Un parent seul doit oser regarder ces questions.  Il est particulièrement impérieux de le faire si la monoparentalité a été un choix délibéré.  On comprend très bien qu’une femme seule puisse éprouver le grand désir de se faire faire un enfant ou d’en adopter un si les circonstances de l’existence ne lui ont pas permis de rencontrer l’homme qu’elle aurait souhaité rencontrer.

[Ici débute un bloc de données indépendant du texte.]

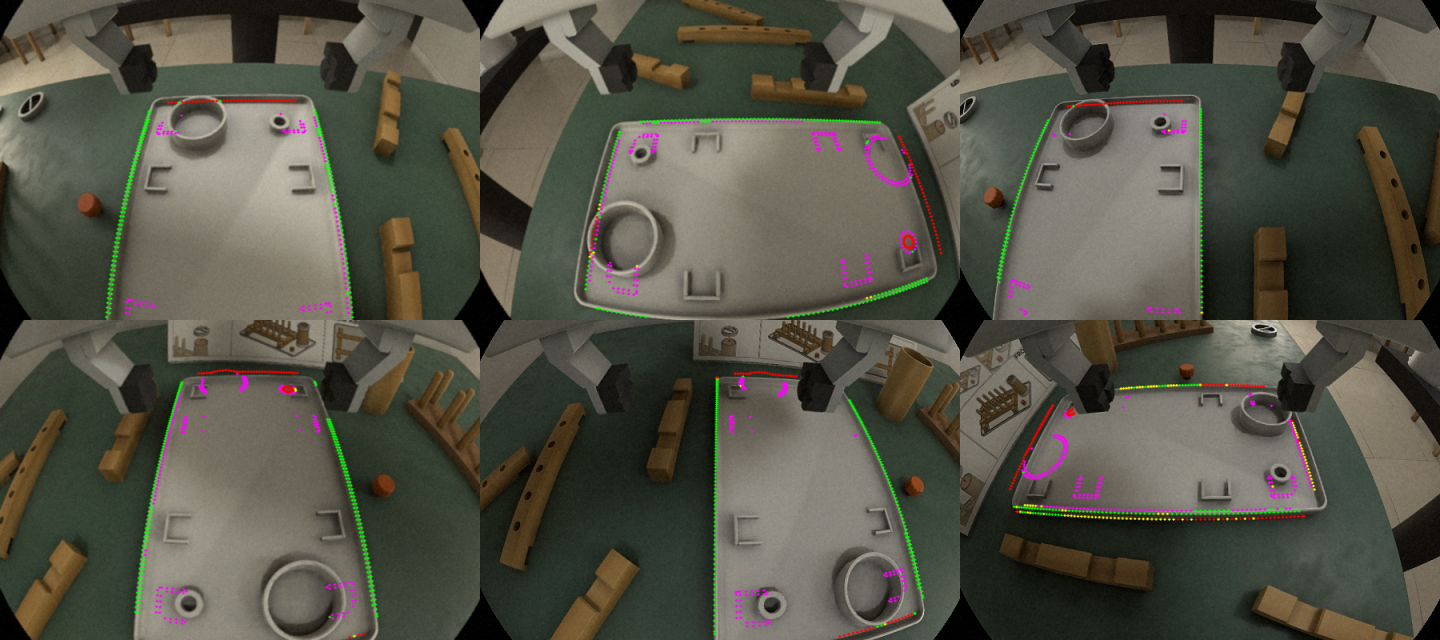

Il se peut qu’un homme voit jaillir en lui une motivation identique.  Cependant, l’idée de partager ses fonctions parentales avec d’autres reste présente.  Elle se concrétise parfois secondairement quand la personne trouve le ou la partenaire qu’elle souhaitait découvrir.  Cette idée peut reste à l’état de rêverie, et une famille peut se constituer autour d’un célibataire qui ne renie pas son désir d’ouvrir l’univers de l’enfant à des partenaires masculins et féminins susceptibles d’élargir son creuset d’accueil.

 

Ce qui apparaît beaucoup plus dangereux, c’est la réalisation d’un fantasme d’appropriation, à savoir créer avec un petit être humain une relation exclusive parce qu’on ne désire pas partager les joies de la parentalité avec un partenaire ayant le nom de « l’autre parent ».  L’enfant se trouve alors l’objet d’une quête abusive.  Il permet à l’adulte d’exercer un pouvoir redoutable : être le géniteur unique afin que rien d’autre que soi ne puisse altérer « son œuvre ».

 

Une adolescente devient volontairement enceinte et délaisse son ai pour être « totalement libre et mère », selon son discours.  Elle se lance alors dans une monoparentalité inquiétante puisqu’elle inscrit son futur bébé dans un refus de toute tutelle, afin de l’avoir exclusivement pour elle.  Certes, elle pourra rectifier parfois la situation en s’appuyant finalement sur ses parents, puis en créant secondairement son propre foyer, mais au départ elle place son enfant dans une position d’objet comblant ses insatisfactions et sa quête d’identité, et non dans la position d’un sujet orienté vers l’autre.